One option might be a barrel hoist. Another is what they call a "Tommy lift" .. hydraulic tailgate lift.

Thinkin' out loud here ... we mounted a base plate in the front of one of our pickup trucks, then wired a removable 4000 pound electric winch to it. We had an A-frame (arch) over the back of the bed. This was to lift logs so we could drag whole logs in as firewood rather than split and load individual blocks, but you could omit the a-frame, use a 2-3 2x12s 8 feet long as a ramp, and employ a small electric winch the same way.

Tom
I typically take the quarters out of my pack, put them in a cooler, then use the convenient handles to lift said cooler into truck bed. For elk, put the cooler in first.....
PS - I loaded a 1200 pound (dressed out) hereford bull into a pickup truck alone one time.

We're comparatively weak, no thick hide, stubby teeth, nails instead of claws, minimal natural defenses: what sets us apart is our brains. Gotta evaluate the situation, assess our resources, figure out what "levers" are available and how we might employ them to multiply our lesser strength. We're not whipped 'til we're both outmuscled and outsmarted.

Originally Posted by T_O_M
Originally Posted by Pete E
A few guys I know have Pick-ups of one sort or another and one of the subjects of debate is how to easily load a larger deer carcass when stalking alone.

I don't get it. Are you coping with a disability? Really really old? Or what? Otherwise, why don't you just pick the deer up and set it in the truck?

You sound like a bad ass! whistle
Huh?

I was trying to understand the purpose. Some guys might build a device just to test their fabrication skills and ingenuity, but so far as physical necessity, for an "american" deer, that doesn't make sense.

We straightened it out.
Originally Posted by Dogshooter
I typically take the quarters out of my pack, put them in a cooler, then use the convenient handles to lift said cooler into truck bed.
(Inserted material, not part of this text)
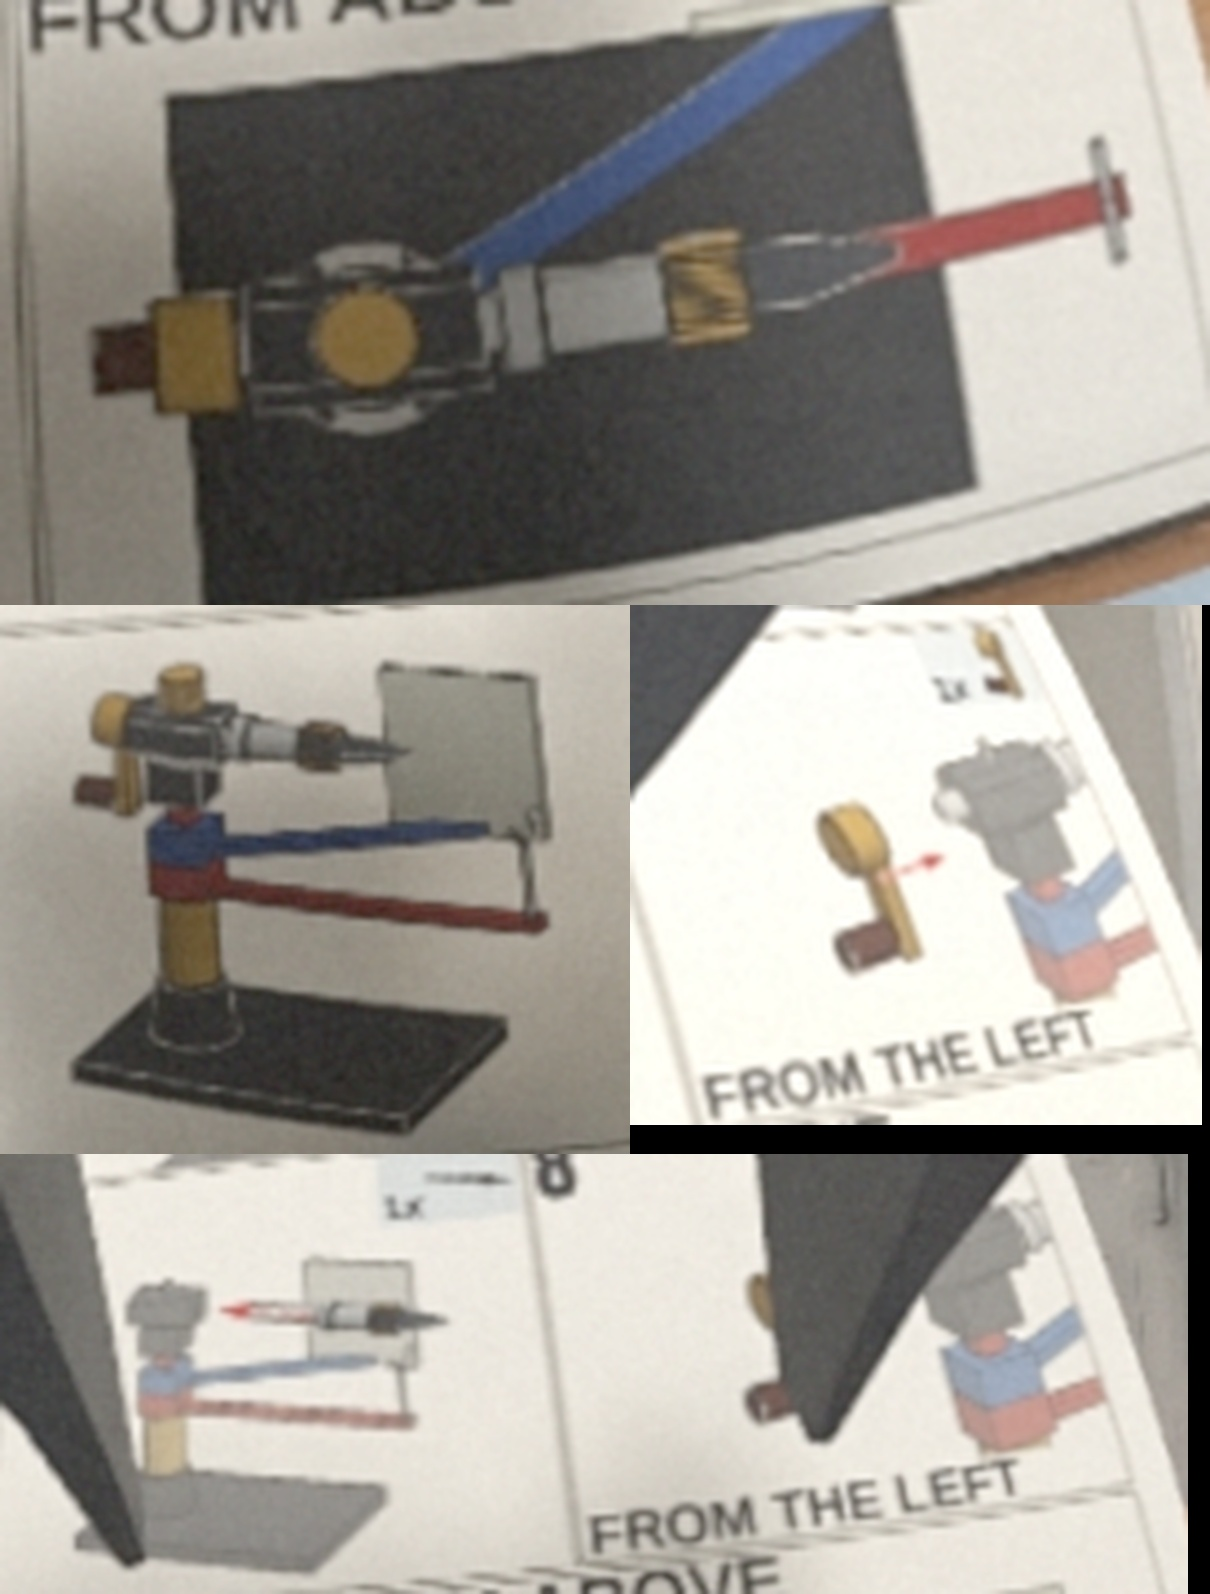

For elk, put the cooler in first.....

That'll work.

I haven't done it that way too many times because back ta home, we've got "facilities" akin to a professional butcher. Its faster, easier, and cleaner overall for us to load 'em in the truck whole, haul ass back to the house, hang the critter, skin it in a hanging position, rinse it down with dilute vinegar or bleach, and run it straight into cold storage without ever bagging or quartering it than it is to skin and quarter 'em on the ground, bag, etc for the drive home, then clean 'em up before they go in cold storage.

Not too many people have that slick a setup. Hunting out of area where it's more than a few minute drive, what you're suggesting makes sense.

Whether I hunt near "home" or not depends on family politics of the moment, unfortunately, so sometimes I get to use the cool toys, other times I have to do it the hard way.

Tom
How about something like this? I have thought about getting something like this for loading elk.

http://www.northerntool.com/shop/tools/product_74569_74569
For ELK - We have various methods between the different groups I hunt with. One group I hunt with is on a 5000 acre cattle ranch so ATV's are available. We use the RSA butt first method with a tip trailer: [Linked Image]

Uploaded with ImageShack.us
that way we don't have to lift a full grown elk up to to a tailgate.

When ATV's are not an option we just get more guys to do the butt first method.

For Deer - Toss it up and in.

But the better method is shoot it *(at a legal distance) above the road, in the snow, back up to the cut bank and roll/slide the bad boy in.

edit: I should add that usually the elk and deer are shot at the furthest distance from a drivable/open road which requires skinning, quartering and packing out with old army style pack boards that cut deep into your shoulders.
99 per cent of my elk, and my partners elk come out on our backs and in pieces. Not hard to load in the back of the PU. I cannot remember my last elk that I drove to. I did have a very large three point mulie buck (12), years ago that required help because I was loading him up hill and on ice. It was a struggle for two of us.
A couple 2x8's and a good old fashioned block and tackle is a cheap effective method. Get the locking type of blocks, though, so you can take a rest half way up if necessary.

[Linked Image]
Originally Posted by huntsman22
shrap, Is that yer quartering sawzall in the red milwaukee box?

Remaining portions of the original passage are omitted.